En el caso focalizado de la pareja (que es el que me interesa abordar), amar y ser amada por un hijo de puta es el camino más seguro hacia una vejez colmada de sabiduría, pues el hijo de puta (que es nuestro y así lo amamos) representa el motor que nos impulsa a no perder eso por los que los hombres comunes salen huyendo de nosotras: el misterio y la estrategia.
Convivir con un hijo de puta, que por añadidura es exitoso, dota a la mujer de un sexto sentido que las otras (quienes se conforman con los pusilánimes) jamás llegan a desarrollar.
Si fue John Lennon quien dijo la frase citada, lo hizo a sabiendas que su mujer, lejos de lo que la prensa y los mezquinos de siempre afirmaban, era una gran mujer.
Yoko Ono no fue “la enemiga”.
Era rara, sí.
Era poco agraciada físicamente, sí.
Per lo que más chocaba con los cartabones estéticos y morales del tiempo era que esa mujer influyera de tal manera en el que se autodenominaba el hombre más conocido del mundo por sobre Cristo.
Antes de Yoko, Lennon era el perfecto hijo de puta (ordinario) que conquistó de punta a punta este planeta, más que por sus dotes de músico, por su carisma y también por el equipo que lo acompañaba (incluidos Phil Spector y George Martin).
Pero el espíritu del tiempo le jugó una trastada al Beatle mayor cuando, en el punto más álgido de su cerrera, rodeado de las mejores mujeres y con una abullonada cartera, era el tipo más infeliz de Liverpool y anexas. Insaciabilidad, se llama. Y este es un mal que no se cura, pero se controla como la diabetes, como el herpes, como el vértigo…
Durante muchos años formé parte de ese grupo de necios que creían que Yoko había sido la ruina de nuestro héroe. De hecho, hace como cinco años publiqué un texto en La Mosca, donde narraba una ocasión cuando Frank Zappa (ese machín ítalo-americano que también tuvo una gran sabia a su lado llamada Gale), invitó a Lennon a subir al escenario para un palomazo, pero en cuanto vio que Yoko trepó con su machete, se puso grosero y acabó por parar el jamming y le hizo el feo a la japonesa que a nadie le hacía daño con sus gritos estridentes.
Escribí el texto y le di la razón a Zappa. Pero aquel era otro tiempo. Yo era más joven, menos tolerante, y sobre todo, estaba muy molesta con el devenir de los falsos hijos de puta (los que creen que son y no son), sin embargo, la vida me recompensó con un ejemplar de lujo del cual me siento sumamente orgullosa.

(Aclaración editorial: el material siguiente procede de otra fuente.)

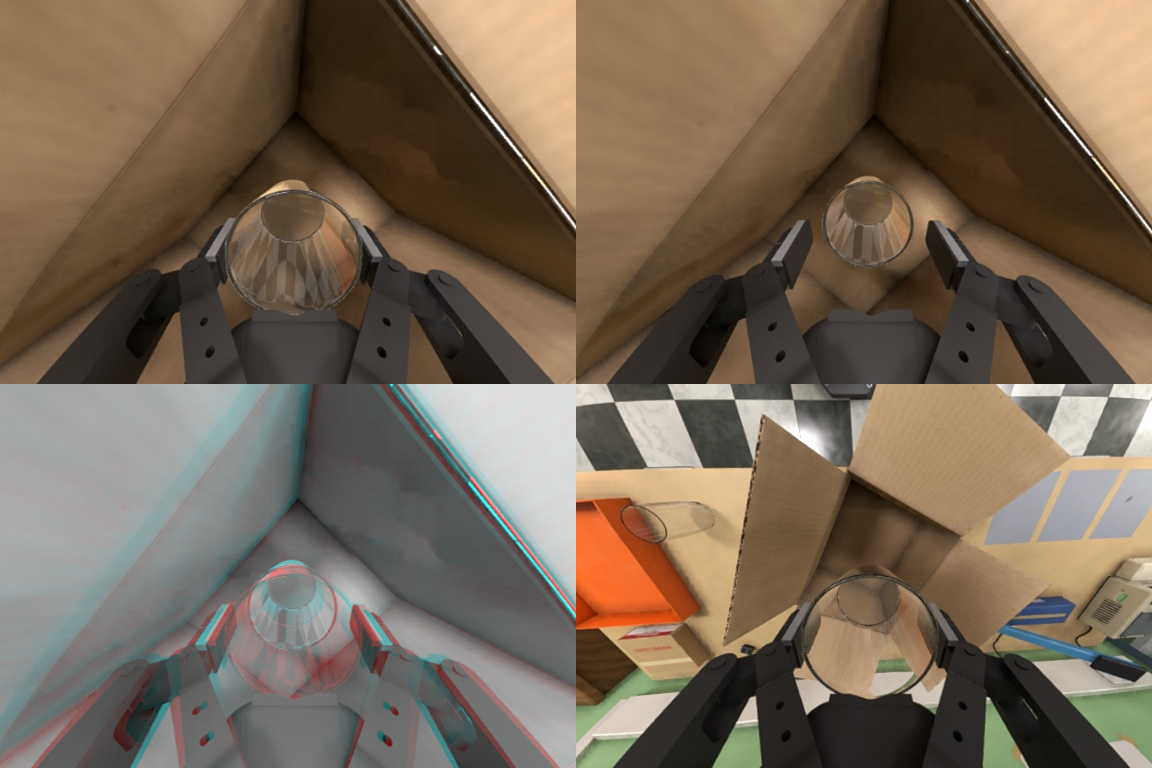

Mi reticencia hacia Yoko es heredada. Mi mamá la odiaba, mi papá también, así como millones de personas de esa generación que vieron en ella la causa del quiebre de ese grupo que fue parte de sus respectivas educaciones sentimentales.
Afortunadamente, la experiencia y las lecturas que uno puede darle al mundo, de pronto obran milagros inesperados como darse cuenta que ese mismo mundo cambia en tanto tú cambies de actitud.
Vi un documental de Yoko y John que me hizo remitirme de inmediato al disco Imagine, tan menospreciado por mí desde aquella ocasión en el que los maestros de inglés me hicieron cantar la canción del mismo título en una ceremonia escolar.
Tantas veces la repetí y la escuché que acabó por empalagarme. Luego vino la adolescencia y la burda negación. Más tarde el pesimismo, la desilusión y la zozobra. El mundo había dejado de sorprenderme, que es lo más espantoso que te puede suceder y más si te dedicas a escribir.
Dejé de oír a Lennon por una suerte de falsas veleidades artísticas. Prefería a otros músicos más complejos, a otros autores más amargados; a aquellos que despeñaban la tesis de Lennon: esa que dice que todo lo que uno necesita es amor.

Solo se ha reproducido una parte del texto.